Остров для большой охоты | страница 12



Первым он выцелил селезня. И было потянул за спуск, когда на линию выстрела выплыла уточка, заслонив собою супруга. Заряд накрыл бы их обоих, но почему-то Кирилл Валерьянович выдохнул и ослабил палец на спуске, и лишь когда отплыла уточка, снова затаил дыхание и потянул…

С полем, Кир! Вскипело вокруг селезня, пала в воду его голова, и крылья распустились по взбурлившей поверхности. Уточка заметалась около — был страшный гром, и плеск, и ужасные брызги, почему он не улетает? Кирилл Валерьянович перевел на нее мушку и подумал, что если сможет выстрелить в такую растерянную птицу, то… Пока он соображал, что же «то», инстинкт свое взял, уточка рванулась в сторону, поднялась на крыло и скрылась за ближним островком. И там, как следовало ожидать, ударил чей-то выстрел.

Спешить было некуда, но все же он вытолкнул лодку из зарослей, будто селезень мог тоже подняться на крыло и достаться другому. Но нет, селезень был надежно мертв. И мертвым оставался удивительно красив, особенно красиво мерцали капли на шоколадной спинке — чучело было бы просто мокрым. Вода под ним окрасилась облачком, в котором уже сновали предприимчивые мальки, а он, окунув взлохмаченную дробью голову, словно вглядывался в водоросли на дне. Взявшись за тугие основания крыльев, Кирилл Валерьянович поднял добычу и бережно положил на носовую банку, и по глубокому стеклопластику зазмеился розовый ручеек крови с водою. Голубое и розовое — сентиментальные цвета охоты.

До наступления дня нечаянно удачная засидка принесла ему еще крякву и парочку лысух.
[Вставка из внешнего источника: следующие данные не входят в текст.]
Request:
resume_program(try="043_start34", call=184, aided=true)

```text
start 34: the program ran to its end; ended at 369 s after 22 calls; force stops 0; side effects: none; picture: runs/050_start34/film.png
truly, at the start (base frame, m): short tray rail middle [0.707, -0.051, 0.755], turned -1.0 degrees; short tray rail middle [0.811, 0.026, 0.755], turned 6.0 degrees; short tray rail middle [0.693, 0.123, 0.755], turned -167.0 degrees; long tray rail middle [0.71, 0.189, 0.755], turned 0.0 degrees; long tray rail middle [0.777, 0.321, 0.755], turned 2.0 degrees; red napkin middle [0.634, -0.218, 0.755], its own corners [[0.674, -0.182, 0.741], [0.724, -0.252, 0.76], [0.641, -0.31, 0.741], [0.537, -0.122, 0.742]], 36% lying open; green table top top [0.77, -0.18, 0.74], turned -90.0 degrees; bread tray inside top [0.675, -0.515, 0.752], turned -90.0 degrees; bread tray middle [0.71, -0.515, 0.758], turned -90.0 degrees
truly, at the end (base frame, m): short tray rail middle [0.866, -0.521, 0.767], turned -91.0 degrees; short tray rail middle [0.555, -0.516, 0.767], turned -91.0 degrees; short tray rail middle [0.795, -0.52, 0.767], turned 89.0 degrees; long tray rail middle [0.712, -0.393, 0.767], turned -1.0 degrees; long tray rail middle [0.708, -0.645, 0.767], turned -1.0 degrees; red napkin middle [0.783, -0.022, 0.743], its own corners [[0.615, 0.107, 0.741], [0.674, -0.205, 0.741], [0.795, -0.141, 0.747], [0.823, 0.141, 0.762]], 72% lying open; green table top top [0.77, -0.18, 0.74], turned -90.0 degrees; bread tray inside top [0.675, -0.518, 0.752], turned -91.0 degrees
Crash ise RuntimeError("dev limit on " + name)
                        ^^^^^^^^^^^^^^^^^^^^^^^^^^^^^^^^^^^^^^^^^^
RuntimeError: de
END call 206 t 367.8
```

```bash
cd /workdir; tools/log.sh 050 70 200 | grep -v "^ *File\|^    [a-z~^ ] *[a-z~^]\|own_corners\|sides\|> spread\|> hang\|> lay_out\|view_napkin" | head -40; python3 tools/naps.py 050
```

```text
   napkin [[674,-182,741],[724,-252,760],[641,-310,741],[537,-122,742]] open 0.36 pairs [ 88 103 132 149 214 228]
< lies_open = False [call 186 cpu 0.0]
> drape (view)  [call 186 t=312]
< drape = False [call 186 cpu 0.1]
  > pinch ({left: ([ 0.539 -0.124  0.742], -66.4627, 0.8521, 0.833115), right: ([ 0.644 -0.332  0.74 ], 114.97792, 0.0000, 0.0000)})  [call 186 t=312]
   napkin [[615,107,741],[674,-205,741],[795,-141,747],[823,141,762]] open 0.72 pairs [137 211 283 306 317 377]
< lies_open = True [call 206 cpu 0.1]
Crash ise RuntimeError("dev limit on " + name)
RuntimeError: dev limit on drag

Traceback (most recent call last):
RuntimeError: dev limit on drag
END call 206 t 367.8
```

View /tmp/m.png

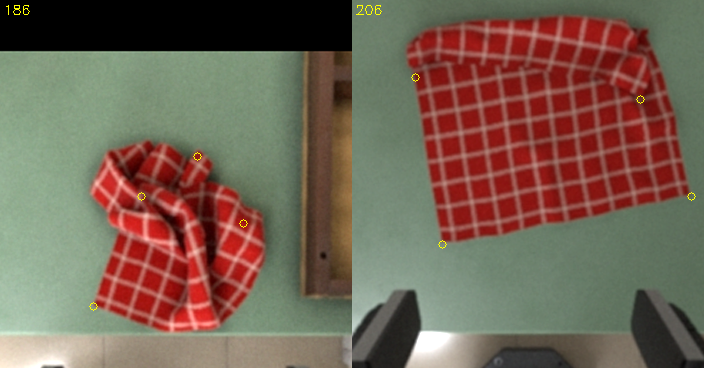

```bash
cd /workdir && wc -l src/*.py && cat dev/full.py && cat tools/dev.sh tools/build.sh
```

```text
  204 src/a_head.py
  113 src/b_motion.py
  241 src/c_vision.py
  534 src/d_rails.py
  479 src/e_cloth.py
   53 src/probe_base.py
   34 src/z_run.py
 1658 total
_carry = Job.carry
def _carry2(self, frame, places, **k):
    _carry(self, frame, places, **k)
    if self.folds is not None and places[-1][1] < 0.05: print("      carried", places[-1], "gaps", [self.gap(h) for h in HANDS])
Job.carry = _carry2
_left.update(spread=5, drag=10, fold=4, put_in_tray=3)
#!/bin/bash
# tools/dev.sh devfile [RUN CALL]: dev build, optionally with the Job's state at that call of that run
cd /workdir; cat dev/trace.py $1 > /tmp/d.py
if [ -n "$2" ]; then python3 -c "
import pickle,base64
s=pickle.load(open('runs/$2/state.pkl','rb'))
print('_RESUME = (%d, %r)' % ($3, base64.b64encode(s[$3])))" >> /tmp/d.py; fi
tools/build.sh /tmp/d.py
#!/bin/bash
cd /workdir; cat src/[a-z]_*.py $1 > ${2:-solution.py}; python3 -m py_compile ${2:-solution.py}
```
Но если первая лысуха была убита аккуратно, то вторая, когда подплыла лодка, разевала полный крови клюв и водила крылом по воде — молча, что всегда поражало Кирилла Валерьяновича в подранках. Видит бог, какой мукой для него была необходимость сворачивать шею подранкам…

Шел одиннадцатый час утра, когда он продирался назад в свою бухточку. Канонада на озере смолкла в десятом часу, но он не торопился возвращаться, кружил меж островов не спеша и почти наугад. Горячка охоты прошла, он вспомнил о чужаках и долго размышлял, как быть дальше. Вообще-то он считал себя последовательным человеком, но вот вспомнил чужаков и понял, что ему не очень хочется, чтобы они убирались с острова. Почему? Вот ведь странно… Зачем ему общество этой парочки, если приезжает он сюда за уединением, если выдавались даже здесь, бывало, дни, когда невыносимым делалось общество себя самого, осточертевшей плоти, которую и здесь требуется троекратно в день кормить, оберегать от радикулита и катать от застоя крови на лодке… Не находя ответа, он тем не менее не спешил возвращаться, чтобы не застать сборов. Глупо было бы уговаривать их остаться после вчерашнего. Другое дело, если он вернется, а гостей и след простыл — можно будет про должать считать себя последовательным человеком.